Class society paperwork — DNV, BV, ABS, Lloyd's, TL formats
Each class society has a slightly different annual radio survey form. DNV uses the Form C series; BV uses the AS-1130 series; ABS uses the SR-9 series. The technical content is the same; the format differs in the order of the readings and the disposition of the appendices. We carry templates pre-formatted to each society to minimise the back-and-forth after the engineer leaves the vessel.

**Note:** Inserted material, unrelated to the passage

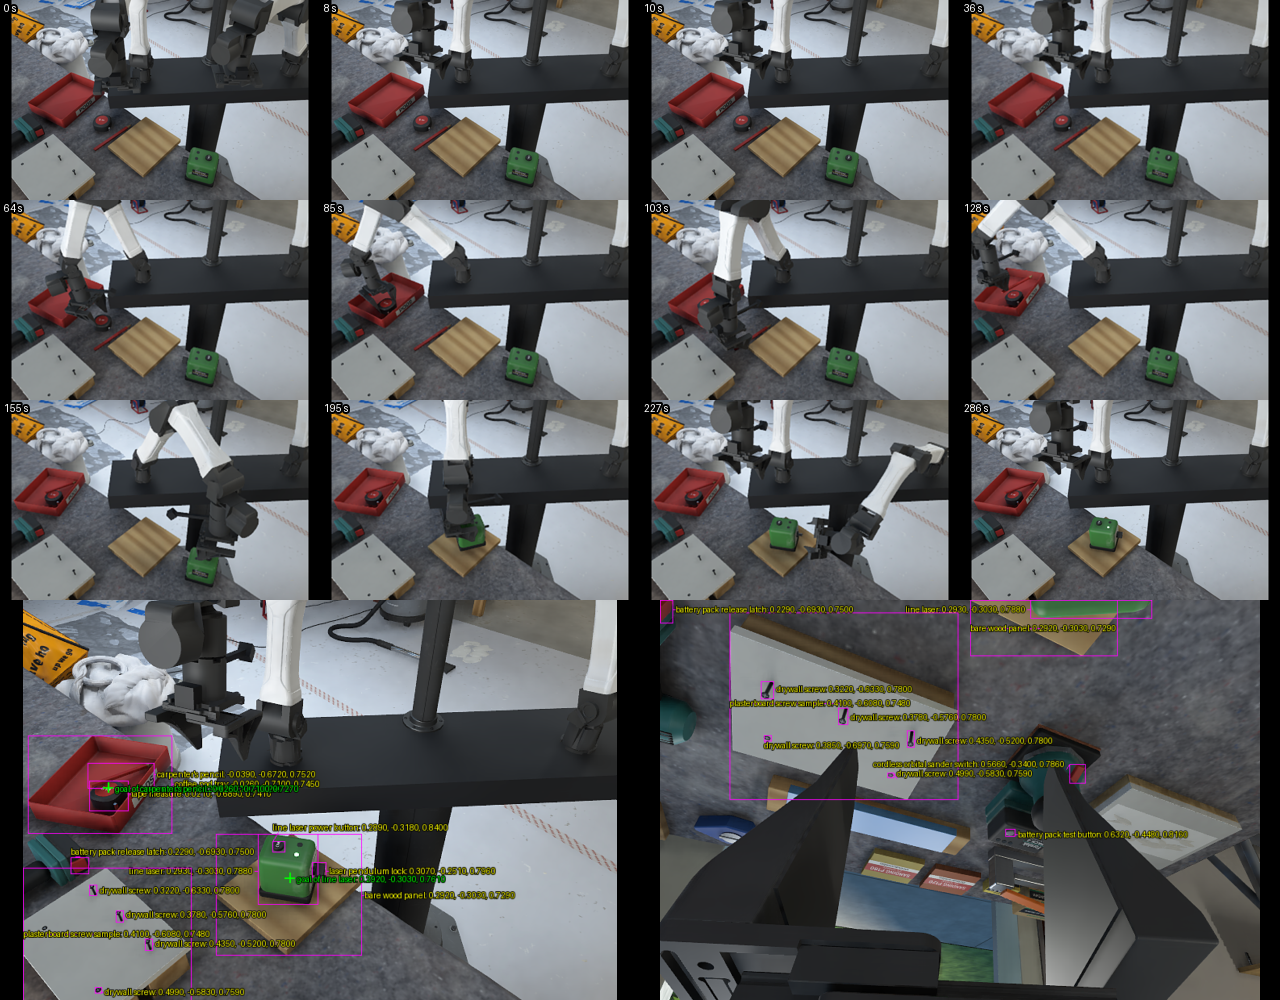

The surveyor receives the completed package by email before they sign the certificate. The vessel receives a copy in the bridge file and another in the ship management office. Missing class paperwork is the most preventable cause of a delayed certificate — every signed package leaves the engineer's tablet within the hour.
FAQ
- How early should the discharge test run before the annual survey?
- Two to four weeks. That leaves time to order a replacement bank if the existing one fails the test, without compressing the timeline against the survey date.
- Can we run the GMDSS battery test under load while the vessel is at sea?
- Yes — the test is non-disruptive to the vessel's main power system and uses a controlled discharge bank that draws from the GMDSS reserve only. We attend the test at any anchorage or at-sea location with reasonable access.
- What if INMARSAT-C link margin is borderline but not below the survey threshold?
- We recommend a pre-survey re-pointing in any case where the link margin is within 3 dB of the threshold. The test takes two hours; the cost is far below the cost of a writable observation that triggers a follow-up survey.